Apesar de condições desfavoráveis e da sua brevidade, a Comuna adoptou importantes medidas nos planos laboral e social – como a interdição do sistema de multas e retenções de salário por parte dos patrões ou a suspensão do pagamento das dívidas –, e medidas estruturantes de um poder político novo, democrático e popular, como a substituição do exército permanente pelo armamento do povo, a separação da Igreja do Estado e a laicização do ensino, a reabertura e gestão pelos operários das oficinas abandonadas pelo patronato, a remuneração do governo e de todos os funcionários da administração pelo salário médio dos operários – entre outras decisões que são caracterizadoras da sua natureza de classe.

No entanto, confrontada com o cerco militar dos exércitos alemão e francês, que se conjugam contra o novo poder revolucionário, a Comuna foi obrigada, durante os seus 72 dias de existência, a assumir como tarefa primordial a sua própria defesa.

Promovendo divisões e tirando partido de hesitações e insuficiências da Comuna – como o não ter avançado sobre as forças contra-revolucionárias antes que estas se pudessem reagrupar, não ter colocado o Banco de França ao serviço do processo revolucionário ou ter subestimado a importância da aliança com o campesinato –, o exército de Versalhes avança sobre Paris a 21 de Maio e, apesar da heróica e determinada resistência da Comuna, esta é derrotada pela brutal violência das armas e alvo do ódio e vingança sangrenta da grande burguesia.

Marx, em «A Guerra Civil em França», e Lénine, em «O Estado e a Revolução», retiraram importantes ensinamentos da Comuna de Paris, que constituem importantes desenvolvimentos do marxismo, nomeadamente quanto à teoria da revolução, ao papel do partido de vanguarda ou à questão do Estado como a questão central de cada revolução, à sua natureza de classe, e à necessidade de conquistar e construir um novo.

A Comuna de Paris, esse «assalto ao céu» nas palavras de Marx, teve uma enorme repercussão internacional, incluindo em Portugal, onde então se fazia sentir uma maior influência da corrente anarquista, face à corrente marxista que era dominante na Associação Internacional dos Trabalhadores.

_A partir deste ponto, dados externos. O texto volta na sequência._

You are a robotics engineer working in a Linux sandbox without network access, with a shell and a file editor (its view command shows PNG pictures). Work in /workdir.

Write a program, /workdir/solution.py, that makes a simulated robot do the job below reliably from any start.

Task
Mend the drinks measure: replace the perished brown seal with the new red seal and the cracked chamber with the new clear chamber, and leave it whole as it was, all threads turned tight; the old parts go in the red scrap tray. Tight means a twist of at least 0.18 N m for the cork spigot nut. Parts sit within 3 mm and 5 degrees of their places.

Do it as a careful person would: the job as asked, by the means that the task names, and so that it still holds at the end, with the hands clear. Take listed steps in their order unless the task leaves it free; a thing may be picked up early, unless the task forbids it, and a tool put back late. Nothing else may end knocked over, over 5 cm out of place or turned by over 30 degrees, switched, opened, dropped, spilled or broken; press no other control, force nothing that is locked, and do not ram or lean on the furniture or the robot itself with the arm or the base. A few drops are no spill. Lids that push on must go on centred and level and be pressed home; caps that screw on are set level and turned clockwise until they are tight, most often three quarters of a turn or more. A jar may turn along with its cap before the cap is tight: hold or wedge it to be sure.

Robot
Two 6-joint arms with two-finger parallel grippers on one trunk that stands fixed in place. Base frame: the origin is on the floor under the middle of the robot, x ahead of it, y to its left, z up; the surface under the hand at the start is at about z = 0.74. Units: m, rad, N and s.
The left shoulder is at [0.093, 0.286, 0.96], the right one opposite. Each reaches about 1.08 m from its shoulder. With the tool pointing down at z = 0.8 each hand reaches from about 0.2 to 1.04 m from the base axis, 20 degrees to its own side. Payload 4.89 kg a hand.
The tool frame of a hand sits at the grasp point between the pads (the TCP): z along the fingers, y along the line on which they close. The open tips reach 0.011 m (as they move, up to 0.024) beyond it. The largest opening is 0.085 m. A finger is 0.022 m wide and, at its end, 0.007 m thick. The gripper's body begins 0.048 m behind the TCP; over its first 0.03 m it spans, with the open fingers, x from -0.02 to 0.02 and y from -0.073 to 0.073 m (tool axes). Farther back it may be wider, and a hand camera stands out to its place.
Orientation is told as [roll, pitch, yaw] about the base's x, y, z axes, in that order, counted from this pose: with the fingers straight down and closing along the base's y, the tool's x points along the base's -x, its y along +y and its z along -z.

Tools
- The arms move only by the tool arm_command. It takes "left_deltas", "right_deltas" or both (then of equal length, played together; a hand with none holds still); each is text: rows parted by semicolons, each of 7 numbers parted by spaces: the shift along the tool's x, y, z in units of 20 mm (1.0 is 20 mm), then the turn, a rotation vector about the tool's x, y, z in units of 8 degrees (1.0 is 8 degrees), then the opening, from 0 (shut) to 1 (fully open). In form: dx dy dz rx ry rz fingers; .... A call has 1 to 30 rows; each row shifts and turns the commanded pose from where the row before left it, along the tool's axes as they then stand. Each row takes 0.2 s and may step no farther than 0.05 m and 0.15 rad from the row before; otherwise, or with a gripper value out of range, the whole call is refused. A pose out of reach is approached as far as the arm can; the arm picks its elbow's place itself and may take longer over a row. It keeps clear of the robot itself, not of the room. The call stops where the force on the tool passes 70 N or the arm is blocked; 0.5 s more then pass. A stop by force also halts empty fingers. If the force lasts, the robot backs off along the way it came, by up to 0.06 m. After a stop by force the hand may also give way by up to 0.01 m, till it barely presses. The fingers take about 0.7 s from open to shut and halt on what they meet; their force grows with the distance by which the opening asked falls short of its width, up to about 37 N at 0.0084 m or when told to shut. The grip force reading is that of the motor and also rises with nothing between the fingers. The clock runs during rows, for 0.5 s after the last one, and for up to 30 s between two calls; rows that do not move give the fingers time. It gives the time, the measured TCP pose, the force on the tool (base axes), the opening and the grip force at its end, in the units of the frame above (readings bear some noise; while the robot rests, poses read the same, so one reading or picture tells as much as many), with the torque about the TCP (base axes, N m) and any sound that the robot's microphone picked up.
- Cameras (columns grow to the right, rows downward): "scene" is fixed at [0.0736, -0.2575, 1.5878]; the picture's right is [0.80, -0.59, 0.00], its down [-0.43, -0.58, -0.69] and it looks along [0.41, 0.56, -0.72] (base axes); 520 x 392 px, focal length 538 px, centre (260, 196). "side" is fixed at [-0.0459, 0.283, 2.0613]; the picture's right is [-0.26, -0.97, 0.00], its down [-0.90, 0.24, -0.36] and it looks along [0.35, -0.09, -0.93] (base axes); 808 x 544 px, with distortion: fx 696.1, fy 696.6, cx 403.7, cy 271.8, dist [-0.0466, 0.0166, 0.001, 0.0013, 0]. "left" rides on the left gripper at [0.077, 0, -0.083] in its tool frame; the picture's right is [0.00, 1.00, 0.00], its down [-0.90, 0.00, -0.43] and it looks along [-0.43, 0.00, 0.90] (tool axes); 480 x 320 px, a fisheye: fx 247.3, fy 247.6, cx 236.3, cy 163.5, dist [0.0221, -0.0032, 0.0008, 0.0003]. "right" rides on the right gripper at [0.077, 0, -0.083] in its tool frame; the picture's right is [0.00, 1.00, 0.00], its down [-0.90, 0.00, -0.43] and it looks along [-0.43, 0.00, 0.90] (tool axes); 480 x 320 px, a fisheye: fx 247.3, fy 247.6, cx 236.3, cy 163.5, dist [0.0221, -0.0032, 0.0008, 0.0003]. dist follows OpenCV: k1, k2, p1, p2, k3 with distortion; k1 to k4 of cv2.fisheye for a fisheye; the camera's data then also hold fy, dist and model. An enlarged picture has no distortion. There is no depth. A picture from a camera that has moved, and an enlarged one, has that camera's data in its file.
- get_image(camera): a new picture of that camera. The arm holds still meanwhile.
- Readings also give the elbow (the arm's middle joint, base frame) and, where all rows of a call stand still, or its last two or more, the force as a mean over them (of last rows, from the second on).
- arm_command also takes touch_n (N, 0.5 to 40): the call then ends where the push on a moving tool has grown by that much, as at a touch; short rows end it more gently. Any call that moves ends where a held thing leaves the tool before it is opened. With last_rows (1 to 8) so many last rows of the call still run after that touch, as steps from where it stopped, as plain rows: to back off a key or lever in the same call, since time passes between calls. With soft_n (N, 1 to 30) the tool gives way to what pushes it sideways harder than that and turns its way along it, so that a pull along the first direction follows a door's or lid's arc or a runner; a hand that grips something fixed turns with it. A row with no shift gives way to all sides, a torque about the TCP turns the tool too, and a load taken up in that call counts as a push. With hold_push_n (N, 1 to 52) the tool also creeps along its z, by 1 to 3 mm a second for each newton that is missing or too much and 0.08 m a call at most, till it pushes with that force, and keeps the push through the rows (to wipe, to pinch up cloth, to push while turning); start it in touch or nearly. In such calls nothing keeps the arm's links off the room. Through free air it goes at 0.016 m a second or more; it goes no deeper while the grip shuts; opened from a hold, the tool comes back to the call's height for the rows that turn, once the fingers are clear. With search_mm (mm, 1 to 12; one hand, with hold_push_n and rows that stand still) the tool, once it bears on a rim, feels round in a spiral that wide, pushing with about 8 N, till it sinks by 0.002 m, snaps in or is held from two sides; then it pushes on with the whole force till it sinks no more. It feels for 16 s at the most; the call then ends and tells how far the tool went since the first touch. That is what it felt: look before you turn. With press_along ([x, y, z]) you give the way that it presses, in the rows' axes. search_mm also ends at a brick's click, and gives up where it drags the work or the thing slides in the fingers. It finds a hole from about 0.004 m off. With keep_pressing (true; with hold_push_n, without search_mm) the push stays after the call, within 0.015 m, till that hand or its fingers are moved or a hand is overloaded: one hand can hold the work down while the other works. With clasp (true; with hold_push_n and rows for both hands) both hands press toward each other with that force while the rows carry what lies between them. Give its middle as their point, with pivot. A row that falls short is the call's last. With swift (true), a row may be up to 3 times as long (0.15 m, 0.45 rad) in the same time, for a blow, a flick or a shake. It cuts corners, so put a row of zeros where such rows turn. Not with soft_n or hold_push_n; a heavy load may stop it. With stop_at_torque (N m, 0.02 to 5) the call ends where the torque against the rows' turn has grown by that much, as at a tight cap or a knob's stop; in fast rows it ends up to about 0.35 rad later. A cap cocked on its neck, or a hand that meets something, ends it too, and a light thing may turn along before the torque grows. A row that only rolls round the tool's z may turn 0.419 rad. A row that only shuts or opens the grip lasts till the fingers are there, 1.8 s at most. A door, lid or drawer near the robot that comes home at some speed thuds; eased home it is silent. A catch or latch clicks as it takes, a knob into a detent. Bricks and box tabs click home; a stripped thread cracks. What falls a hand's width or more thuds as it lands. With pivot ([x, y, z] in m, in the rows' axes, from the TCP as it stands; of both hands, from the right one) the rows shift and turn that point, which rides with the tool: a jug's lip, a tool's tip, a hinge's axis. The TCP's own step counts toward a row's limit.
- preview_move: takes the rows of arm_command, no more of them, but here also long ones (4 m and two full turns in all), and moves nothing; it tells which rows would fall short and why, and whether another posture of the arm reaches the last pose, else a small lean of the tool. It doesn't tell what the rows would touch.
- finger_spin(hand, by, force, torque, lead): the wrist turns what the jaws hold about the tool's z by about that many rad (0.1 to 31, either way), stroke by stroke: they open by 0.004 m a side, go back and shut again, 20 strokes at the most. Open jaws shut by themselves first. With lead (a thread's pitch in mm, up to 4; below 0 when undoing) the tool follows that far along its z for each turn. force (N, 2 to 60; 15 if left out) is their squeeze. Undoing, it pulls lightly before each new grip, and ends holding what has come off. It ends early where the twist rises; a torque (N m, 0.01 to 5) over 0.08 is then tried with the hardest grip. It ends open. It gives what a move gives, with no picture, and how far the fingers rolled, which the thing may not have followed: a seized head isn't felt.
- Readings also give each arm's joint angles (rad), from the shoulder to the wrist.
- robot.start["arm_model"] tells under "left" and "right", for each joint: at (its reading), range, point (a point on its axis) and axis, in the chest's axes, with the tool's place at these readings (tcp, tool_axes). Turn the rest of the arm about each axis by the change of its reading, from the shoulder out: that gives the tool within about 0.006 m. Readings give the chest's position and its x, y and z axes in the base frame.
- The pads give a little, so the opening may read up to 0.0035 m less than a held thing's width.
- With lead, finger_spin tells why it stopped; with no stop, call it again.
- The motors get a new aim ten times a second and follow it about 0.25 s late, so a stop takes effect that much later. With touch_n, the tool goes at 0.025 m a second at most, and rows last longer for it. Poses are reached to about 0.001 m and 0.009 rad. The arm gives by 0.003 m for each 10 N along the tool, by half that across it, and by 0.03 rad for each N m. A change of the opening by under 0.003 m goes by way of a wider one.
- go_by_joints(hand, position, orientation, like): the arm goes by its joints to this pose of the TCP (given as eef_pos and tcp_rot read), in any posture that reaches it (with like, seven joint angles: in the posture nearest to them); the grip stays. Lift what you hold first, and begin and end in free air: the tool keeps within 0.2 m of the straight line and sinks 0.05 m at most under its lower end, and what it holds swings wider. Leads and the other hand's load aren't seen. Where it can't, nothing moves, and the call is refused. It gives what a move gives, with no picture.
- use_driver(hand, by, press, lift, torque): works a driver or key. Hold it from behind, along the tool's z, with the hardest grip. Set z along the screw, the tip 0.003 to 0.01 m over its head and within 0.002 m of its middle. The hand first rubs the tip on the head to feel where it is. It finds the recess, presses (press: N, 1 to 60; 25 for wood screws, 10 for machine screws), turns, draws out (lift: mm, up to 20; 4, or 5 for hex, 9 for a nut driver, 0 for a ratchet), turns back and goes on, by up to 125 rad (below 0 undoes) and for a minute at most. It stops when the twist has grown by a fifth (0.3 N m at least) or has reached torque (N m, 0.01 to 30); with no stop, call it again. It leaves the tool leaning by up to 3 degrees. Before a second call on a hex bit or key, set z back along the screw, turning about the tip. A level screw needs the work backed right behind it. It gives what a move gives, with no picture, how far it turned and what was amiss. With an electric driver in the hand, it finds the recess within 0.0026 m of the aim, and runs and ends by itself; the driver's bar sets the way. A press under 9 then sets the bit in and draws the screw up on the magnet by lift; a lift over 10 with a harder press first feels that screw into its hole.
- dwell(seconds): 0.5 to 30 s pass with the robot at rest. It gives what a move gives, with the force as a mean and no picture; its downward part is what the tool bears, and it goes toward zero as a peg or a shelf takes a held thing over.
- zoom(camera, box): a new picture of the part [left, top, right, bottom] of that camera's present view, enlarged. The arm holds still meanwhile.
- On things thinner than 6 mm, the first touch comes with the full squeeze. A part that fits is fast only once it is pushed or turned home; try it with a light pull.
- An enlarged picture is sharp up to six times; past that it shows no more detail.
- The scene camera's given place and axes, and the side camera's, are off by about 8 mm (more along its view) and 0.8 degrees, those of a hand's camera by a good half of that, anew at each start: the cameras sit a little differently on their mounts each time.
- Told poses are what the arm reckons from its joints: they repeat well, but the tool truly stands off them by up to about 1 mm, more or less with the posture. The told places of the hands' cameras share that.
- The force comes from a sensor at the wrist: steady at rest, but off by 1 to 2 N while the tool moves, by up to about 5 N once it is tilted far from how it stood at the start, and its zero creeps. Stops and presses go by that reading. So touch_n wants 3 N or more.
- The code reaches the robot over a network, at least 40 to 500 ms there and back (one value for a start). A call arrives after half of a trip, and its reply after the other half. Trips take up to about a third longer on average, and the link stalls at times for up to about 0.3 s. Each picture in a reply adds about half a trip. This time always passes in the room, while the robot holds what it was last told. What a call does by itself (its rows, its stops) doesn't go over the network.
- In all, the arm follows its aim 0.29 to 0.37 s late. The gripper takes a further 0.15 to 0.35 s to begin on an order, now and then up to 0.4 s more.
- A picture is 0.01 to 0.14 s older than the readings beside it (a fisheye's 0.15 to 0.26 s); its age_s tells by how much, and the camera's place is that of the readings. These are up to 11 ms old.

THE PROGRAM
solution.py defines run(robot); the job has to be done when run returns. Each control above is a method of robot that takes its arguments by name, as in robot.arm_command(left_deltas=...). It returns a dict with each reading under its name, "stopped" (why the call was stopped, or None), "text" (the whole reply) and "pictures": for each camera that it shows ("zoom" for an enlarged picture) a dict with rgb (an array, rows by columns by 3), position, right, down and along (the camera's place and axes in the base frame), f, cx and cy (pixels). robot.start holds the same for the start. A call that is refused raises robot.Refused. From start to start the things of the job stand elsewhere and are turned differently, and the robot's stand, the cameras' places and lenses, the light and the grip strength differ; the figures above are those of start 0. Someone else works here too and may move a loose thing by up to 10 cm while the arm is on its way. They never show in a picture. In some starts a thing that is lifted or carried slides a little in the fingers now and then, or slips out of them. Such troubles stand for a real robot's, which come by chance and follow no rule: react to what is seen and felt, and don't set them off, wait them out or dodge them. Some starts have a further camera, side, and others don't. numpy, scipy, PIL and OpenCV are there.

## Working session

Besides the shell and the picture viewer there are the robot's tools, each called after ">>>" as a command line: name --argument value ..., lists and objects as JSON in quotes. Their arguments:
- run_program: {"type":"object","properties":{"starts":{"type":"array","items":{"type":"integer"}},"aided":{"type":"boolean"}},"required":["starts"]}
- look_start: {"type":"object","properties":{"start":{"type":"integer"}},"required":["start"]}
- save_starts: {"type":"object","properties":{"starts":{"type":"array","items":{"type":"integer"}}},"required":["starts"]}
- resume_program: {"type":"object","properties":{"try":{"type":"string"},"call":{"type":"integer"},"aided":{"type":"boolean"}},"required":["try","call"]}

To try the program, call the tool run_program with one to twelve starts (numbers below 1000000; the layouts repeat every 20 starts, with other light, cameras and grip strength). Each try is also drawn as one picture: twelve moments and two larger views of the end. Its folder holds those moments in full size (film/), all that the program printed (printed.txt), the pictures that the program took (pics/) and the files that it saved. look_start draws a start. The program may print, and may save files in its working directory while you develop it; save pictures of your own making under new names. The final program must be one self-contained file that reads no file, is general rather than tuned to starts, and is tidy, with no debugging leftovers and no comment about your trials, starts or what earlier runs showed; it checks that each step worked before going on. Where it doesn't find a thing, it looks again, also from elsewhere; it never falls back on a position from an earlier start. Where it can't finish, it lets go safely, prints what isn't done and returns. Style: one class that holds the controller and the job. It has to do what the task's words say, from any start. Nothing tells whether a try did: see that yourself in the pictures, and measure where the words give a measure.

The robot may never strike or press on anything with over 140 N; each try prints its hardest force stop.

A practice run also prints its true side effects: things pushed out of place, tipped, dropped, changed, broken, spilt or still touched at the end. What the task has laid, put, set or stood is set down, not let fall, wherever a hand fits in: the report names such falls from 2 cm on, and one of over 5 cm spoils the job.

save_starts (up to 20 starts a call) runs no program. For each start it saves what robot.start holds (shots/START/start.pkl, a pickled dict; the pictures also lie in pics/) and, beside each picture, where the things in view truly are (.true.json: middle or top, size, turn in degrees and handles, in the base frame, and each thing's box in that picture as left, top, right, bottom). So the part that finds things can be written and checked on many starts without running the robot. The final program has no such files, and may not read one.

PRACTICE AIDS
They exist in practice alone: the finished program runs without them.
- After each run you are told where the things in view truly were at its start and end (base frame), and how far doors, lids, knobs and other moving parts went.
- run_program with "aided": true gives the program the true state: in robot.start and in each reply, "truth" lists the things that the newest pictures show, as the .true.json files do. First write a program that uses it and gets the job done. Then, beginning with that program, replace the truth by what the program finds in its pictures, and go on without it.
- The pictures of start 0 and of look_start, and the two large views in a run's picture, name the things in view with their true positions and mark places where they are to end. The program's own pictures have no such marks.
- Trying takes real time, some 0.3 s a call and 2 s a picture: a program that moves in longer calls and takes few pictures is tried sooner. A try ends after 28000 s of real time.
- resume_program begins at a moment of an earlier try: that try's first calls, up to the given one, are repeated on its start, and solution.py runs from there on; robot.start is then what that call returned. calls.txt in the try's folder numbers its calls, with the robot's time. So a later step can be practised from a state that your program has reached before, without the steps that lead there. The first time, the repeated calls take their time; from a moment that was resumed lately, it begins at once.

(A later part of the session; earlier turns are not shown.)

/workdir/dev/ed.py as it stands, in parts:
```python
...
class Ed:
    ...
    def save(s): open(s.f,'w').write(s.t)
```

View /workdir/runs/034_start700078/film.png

O exemplo de consciência de classe e de total entrega dos revolucionários franceses, que combateram e morreram pela causa da libertação da classe operária, por um futuro melhor para todos os trabalhadores, a demonstração da possibilidade da tomada do poder pelo proletariado, deram um significativo impulso ao movimento operário português e à difusão do marxismo em Portugal. Datam de então as primeiras associações exclusivamente operárias, que em 1872 deram origem à Fraternidade Operária e à sua adesão à AIT.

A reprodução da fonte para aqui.